The deadliest cancers are frequently asymptomatic until they progress to late stages, when treatment has little chance of success. Ovarian carcinoma is such a villain, insidiously striking even young women and those with no family history of gynecologic cancers. Unlike cervical and breast cancers, which can be detected by using Pap smears and mammography, respectively, there is no effective screening method for ovarian cancer. Women with mutations in BRCA1 or BRCA2 have an increased risk of ovarian cancer; however, testing for these mutations to identify those at risk is costly and usually only performed for those with a family history of cancer. The development of a rapid and less expensive screening test for inherited mutations in 21 tumor suppressor genes, including BRCA1 and BRCA2, gives new hope in the cancer war.

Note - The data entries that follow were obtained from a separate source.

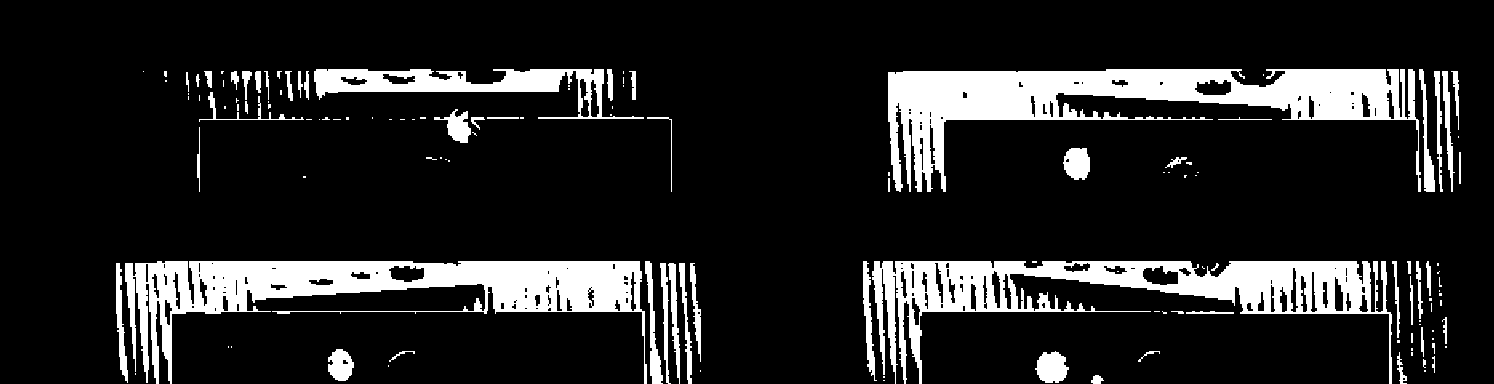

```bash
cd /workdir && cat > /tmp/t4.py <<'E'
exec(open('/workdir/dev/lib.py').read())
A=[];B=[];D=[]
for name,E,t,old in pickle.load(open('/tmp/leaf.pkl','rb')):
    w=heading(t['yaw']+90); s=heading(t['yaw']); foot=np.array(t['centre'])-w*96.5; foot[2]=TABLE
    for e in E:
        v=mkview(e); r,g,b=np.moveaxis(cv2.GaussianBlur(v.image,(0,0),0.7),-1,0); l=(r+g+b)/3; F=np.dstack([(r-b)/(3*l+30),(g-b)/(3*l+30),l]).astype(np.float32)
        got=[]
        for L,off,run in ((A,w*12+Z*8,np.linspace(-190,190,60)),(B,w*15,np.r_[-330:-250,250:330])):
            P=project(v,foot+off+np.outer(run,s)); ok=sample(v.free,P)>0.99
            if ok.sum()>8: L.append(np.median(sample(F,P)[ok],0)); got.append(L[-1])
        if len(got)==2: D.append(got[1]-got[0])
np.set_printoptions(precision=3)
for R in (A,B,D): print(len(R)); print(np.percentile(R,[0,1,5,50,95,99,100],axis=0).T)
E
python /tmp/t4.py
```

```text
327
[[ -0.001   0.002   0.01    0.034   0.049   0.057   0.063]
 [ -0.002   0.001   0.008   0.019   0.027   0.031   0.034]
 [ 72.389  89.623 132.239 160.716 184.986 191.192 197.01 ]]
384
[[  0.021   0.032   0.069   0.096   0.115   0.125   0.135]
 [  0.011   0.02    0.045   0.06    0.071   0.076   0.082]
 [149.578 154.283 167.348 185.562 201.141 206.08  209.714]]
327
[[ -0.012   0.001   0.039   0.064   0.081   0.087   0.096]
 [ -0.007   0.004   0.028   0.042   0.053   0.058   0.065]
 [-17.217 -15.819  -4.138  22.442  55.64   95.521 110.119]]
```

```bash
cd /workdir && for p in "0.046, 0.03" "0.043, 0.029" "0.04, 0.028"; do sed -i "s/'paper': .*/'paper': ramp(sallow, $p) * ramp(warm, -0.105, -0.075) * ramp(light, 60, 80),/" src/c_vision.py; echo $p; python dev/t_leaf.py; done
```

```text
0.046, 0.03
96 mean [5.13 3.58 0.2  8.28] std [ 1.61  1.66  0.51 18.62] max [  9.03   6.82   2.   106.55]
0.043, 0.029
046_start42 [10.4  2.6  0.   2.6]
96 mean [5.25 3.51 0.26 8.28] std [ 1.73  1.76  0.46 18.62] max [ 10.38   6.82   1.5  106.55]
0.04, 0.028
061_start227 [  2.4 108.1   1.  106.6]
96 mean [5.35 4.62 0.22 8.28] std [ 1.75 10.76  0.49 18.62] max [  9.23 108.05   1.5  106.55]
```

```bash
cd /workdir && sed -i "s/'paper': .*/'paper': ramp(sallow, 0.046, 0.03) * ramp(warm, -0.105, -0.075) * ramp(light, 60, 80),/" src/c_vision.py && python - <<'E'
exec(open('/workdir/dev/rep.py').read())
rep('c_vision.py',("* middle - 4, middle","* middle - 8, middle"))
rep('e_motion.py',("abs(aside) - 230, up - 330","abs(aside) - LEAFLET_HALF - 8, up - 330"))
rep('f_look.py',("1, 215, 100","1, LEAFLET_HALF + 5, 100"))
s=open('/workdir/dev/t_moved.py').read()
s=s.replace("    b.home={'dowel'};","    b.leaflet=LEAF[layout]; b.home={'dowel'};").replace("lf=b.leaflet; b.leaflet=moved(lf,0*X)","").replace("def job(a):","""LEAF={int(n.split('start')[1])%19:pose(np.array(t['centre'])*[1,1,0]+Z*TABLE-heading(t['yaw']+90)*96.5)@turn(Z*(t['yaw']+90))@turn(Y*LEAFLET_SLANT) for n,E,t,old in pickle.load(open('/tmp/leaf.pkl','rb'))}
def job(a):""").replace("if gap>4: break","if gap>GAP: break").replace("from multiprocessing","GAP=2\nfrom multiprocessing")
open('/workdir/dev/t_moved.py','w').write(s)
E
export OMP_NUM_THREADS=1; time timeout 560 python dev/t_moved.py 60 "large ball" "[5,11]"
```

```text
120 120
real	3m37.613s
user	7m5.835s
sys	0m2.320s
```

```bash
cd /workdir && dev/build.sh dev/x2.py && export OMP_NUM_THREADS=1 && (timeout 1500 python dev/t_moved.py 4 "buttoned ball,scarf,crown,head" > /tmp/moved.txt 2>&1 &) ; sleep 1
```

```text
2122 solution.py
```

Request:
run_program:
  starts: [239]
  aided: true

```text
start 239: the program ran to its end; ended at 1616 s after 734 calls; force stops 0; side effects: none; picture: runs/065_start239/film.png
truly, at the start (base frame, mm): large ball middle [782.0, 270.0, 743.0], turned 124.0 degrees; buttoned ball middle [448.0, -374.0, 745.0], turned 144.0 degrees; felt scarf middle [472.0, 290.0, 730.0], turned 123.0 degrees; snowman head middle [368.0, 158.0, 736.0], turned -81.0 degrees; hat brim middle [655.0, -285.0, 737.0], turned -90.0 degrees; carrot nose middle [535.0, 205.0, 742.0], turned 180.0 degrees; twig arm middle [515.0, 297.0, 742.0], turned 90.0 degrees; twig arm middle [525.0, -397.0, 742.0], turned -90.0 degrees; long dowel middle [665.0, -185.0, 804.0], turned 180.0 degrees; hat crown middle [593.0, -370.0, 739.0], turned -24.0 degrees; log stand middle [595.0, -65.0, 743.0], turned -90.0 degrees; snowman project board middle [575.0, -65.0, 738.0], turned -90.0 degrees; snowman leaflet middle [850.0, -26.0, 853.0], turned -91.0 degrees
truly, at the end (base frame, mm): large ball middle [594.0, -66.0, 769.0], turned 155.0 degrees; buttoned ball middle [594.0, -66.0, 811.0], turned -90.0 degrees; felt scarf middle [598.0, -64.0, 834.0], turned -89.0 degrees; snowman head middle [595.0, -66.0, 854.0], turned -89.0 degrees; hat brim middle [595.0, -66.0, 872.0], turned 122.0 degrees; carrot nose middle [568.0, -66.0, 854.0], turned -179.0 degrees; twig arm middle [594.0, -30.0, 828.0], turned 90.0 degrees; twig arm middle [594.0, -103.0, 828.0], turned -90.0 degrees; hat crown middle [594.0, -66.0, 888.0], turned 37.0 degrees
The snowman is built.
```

Walsh and his colleagues report on 360 women with ovarian and other gynecologic cancers. Although most of these patients had no personal or family history of cancer, nearly a quarter had an inherited mutation in at least 1 of 12 tumor supressor genes. Knowing mutational status can be advantageous in several scenarios. For the patient, recent development of agents lethal to BRCA1- and BRCA2-deficient cancer cells makes mutation screening important for therapeutic decision-making. For her family, screening may identify a mutation requiring a cancer surveillance plan.

Future studies must determine the predictive value of screening for these mutations and evaluate the costs and benefits of knowing mutational status. The development of this test allows for appropriate epidemiologic studies and evaluation of clinical utility. The translation of cancer genetics in the development of this mutational-screening test promises to add a powerful weapon to the cancer control arsenal.

T. Walsh et al., Mutations in 12 genes for inherited ovarian, fallopian tube, and peritoneal carcinoma identified by massively parallel sequencing. Proc. Natl. Acad. Sci. U.S.A. 108, 18032–18037 (2011). [Abstract]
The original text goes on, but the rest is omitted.